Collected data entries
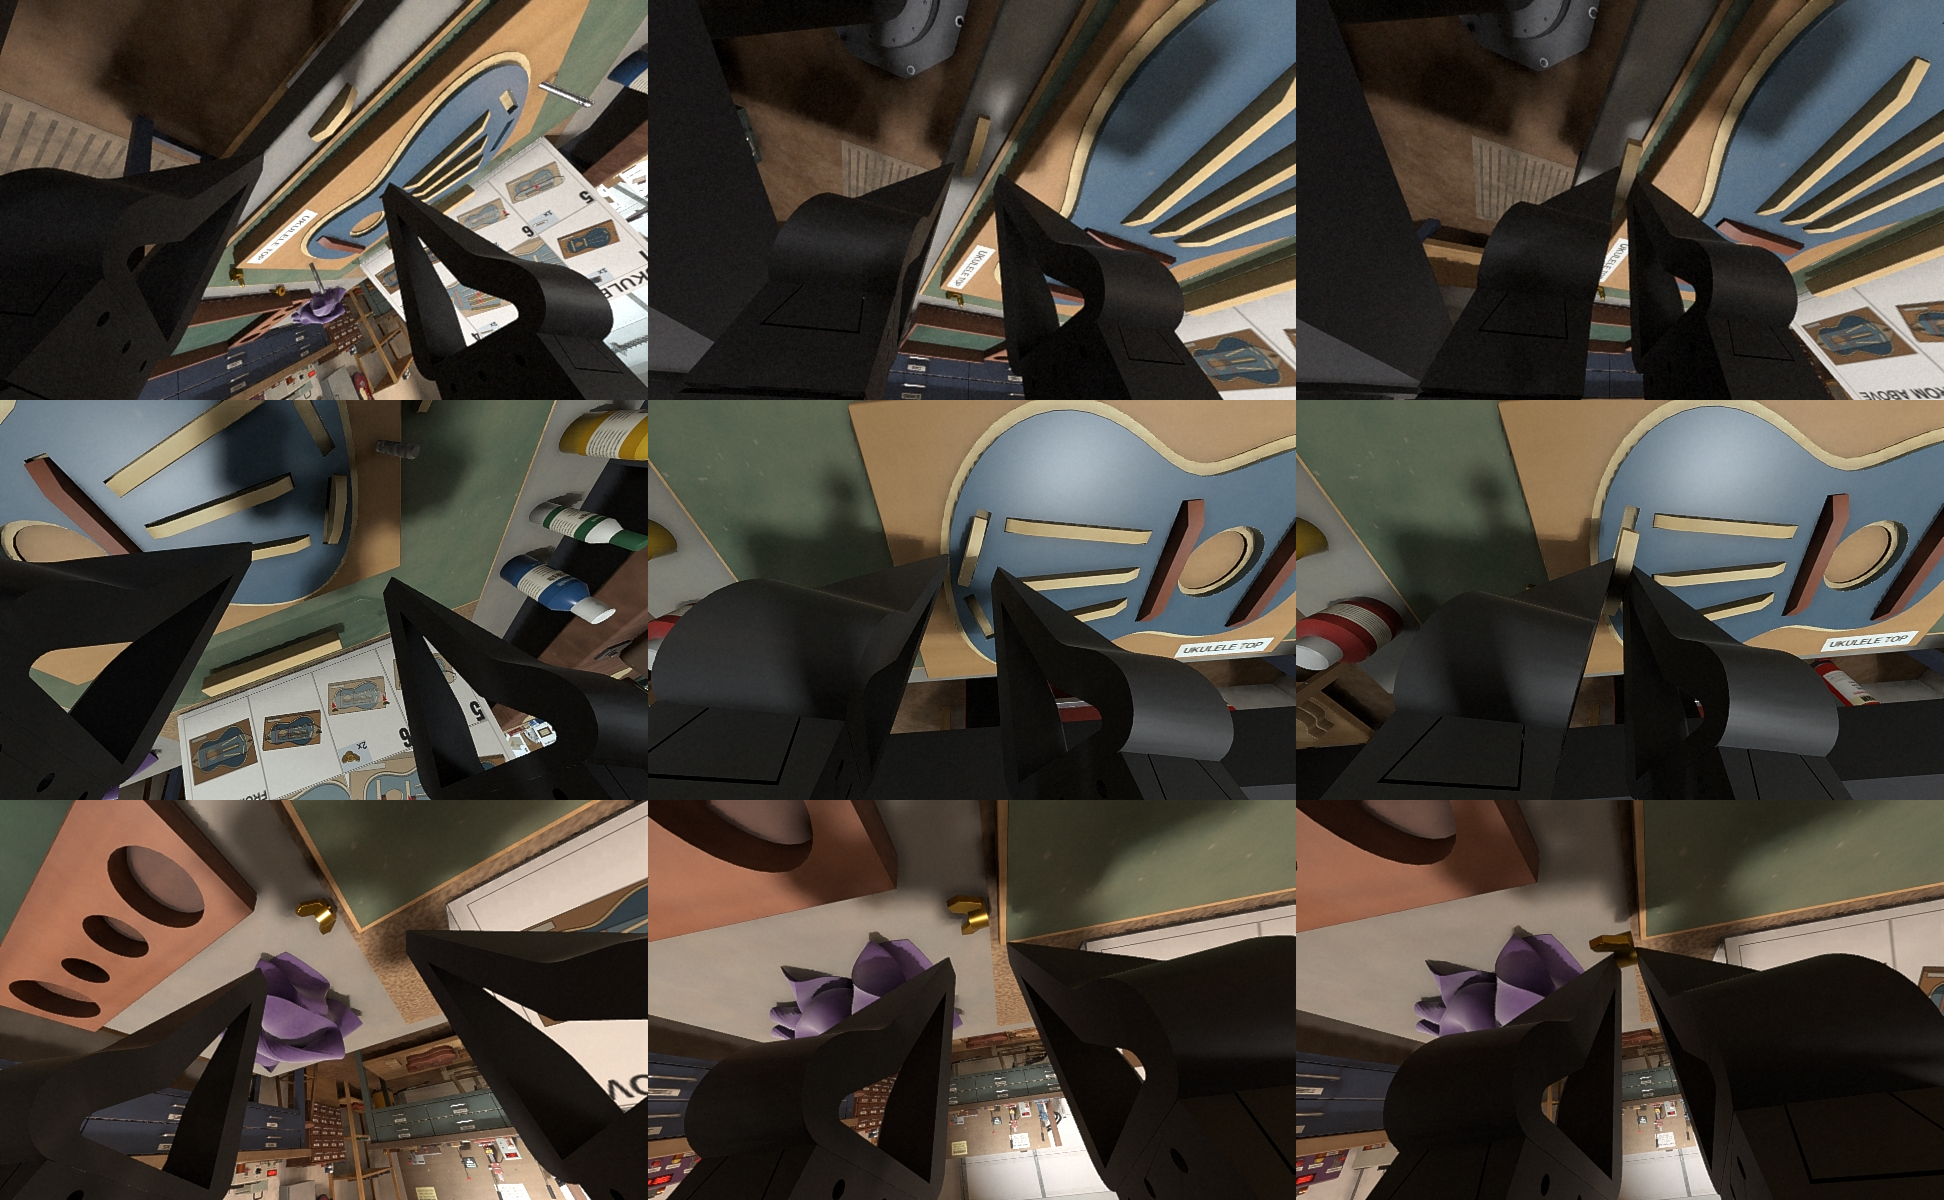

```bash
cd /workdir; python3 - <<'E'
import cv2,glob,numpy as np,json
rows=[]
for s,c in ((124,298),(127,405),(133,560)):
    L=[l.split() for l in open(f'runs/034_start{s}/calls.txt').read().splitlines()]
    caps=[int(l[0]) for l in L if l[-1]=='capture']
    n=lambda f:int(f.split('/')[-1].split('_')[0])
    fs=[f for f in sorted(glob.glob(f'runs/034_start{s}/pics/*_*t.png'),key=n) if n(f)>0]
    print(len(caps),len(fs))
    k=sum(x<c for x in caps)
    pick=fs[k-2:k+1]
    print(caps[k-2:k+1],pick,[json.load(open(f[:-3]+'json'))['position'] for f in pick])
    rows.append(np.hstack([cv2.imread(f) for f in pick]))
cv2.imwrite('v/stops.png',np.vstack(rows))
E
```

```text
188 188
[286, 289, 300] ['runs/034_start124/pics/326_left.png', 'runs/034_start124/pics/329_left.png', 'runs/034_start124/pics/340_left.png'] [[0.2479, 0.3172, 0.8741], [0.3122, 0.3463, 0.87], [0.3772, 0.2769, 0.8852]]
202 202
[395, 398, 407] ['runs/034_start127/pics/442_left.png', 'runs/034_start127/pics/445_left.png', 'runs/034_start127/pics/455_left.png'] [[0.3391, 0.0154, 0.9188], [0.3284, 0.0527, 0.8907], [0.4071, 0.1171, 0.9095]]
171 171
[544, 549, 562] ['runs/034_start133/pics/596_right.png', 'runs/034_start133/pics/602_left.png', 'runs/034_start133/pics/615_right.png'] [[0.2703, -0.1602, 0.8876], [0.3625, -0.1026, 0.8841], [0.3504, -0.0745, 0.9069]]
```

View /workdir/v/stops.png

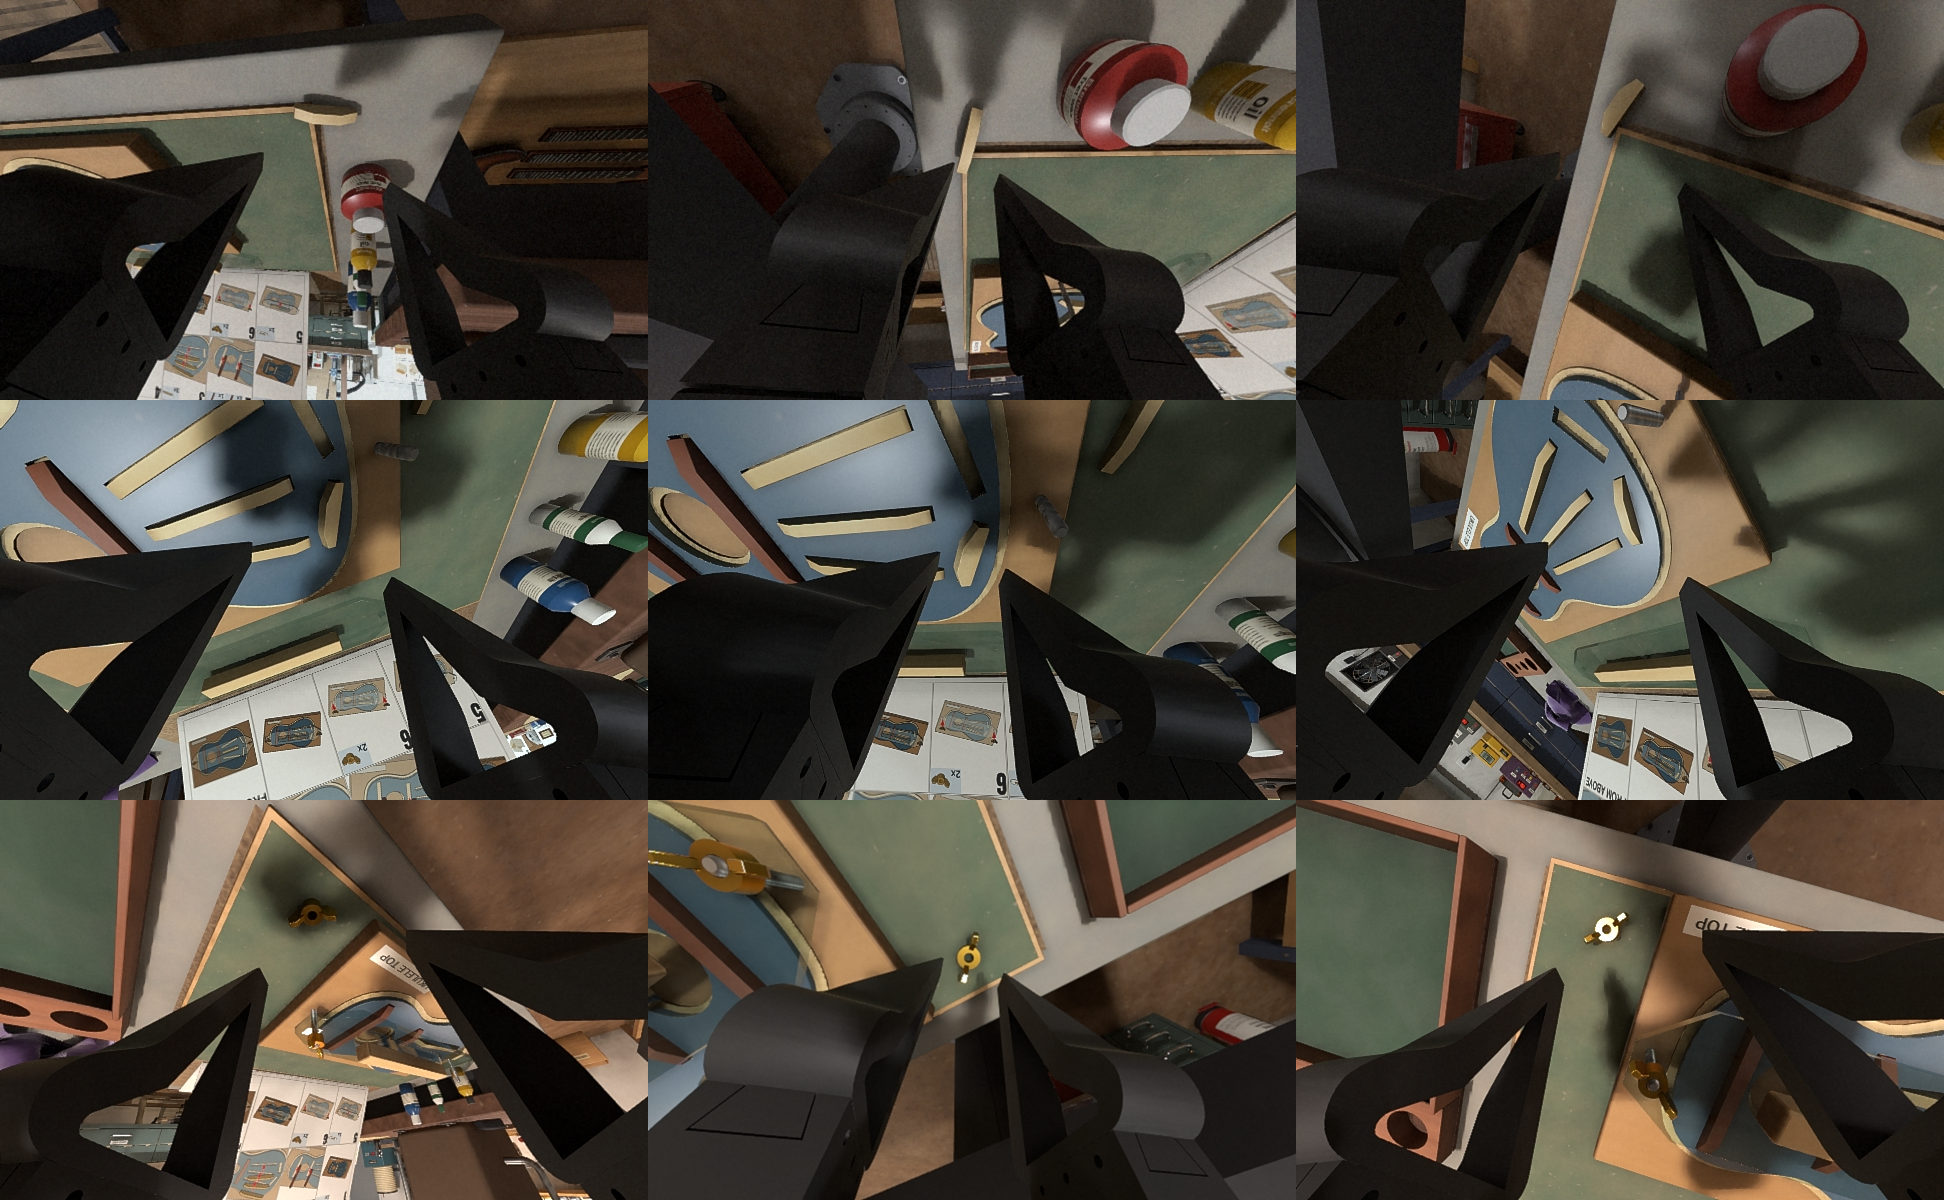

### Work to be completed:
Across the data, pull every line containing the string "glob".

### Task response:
import cv2,glob,numpy as np,json
    fs=[f for f in sorted(glob.glob(f'runs/034_start{s}/pics/*_*t.png'),key=n) if n(f)>0]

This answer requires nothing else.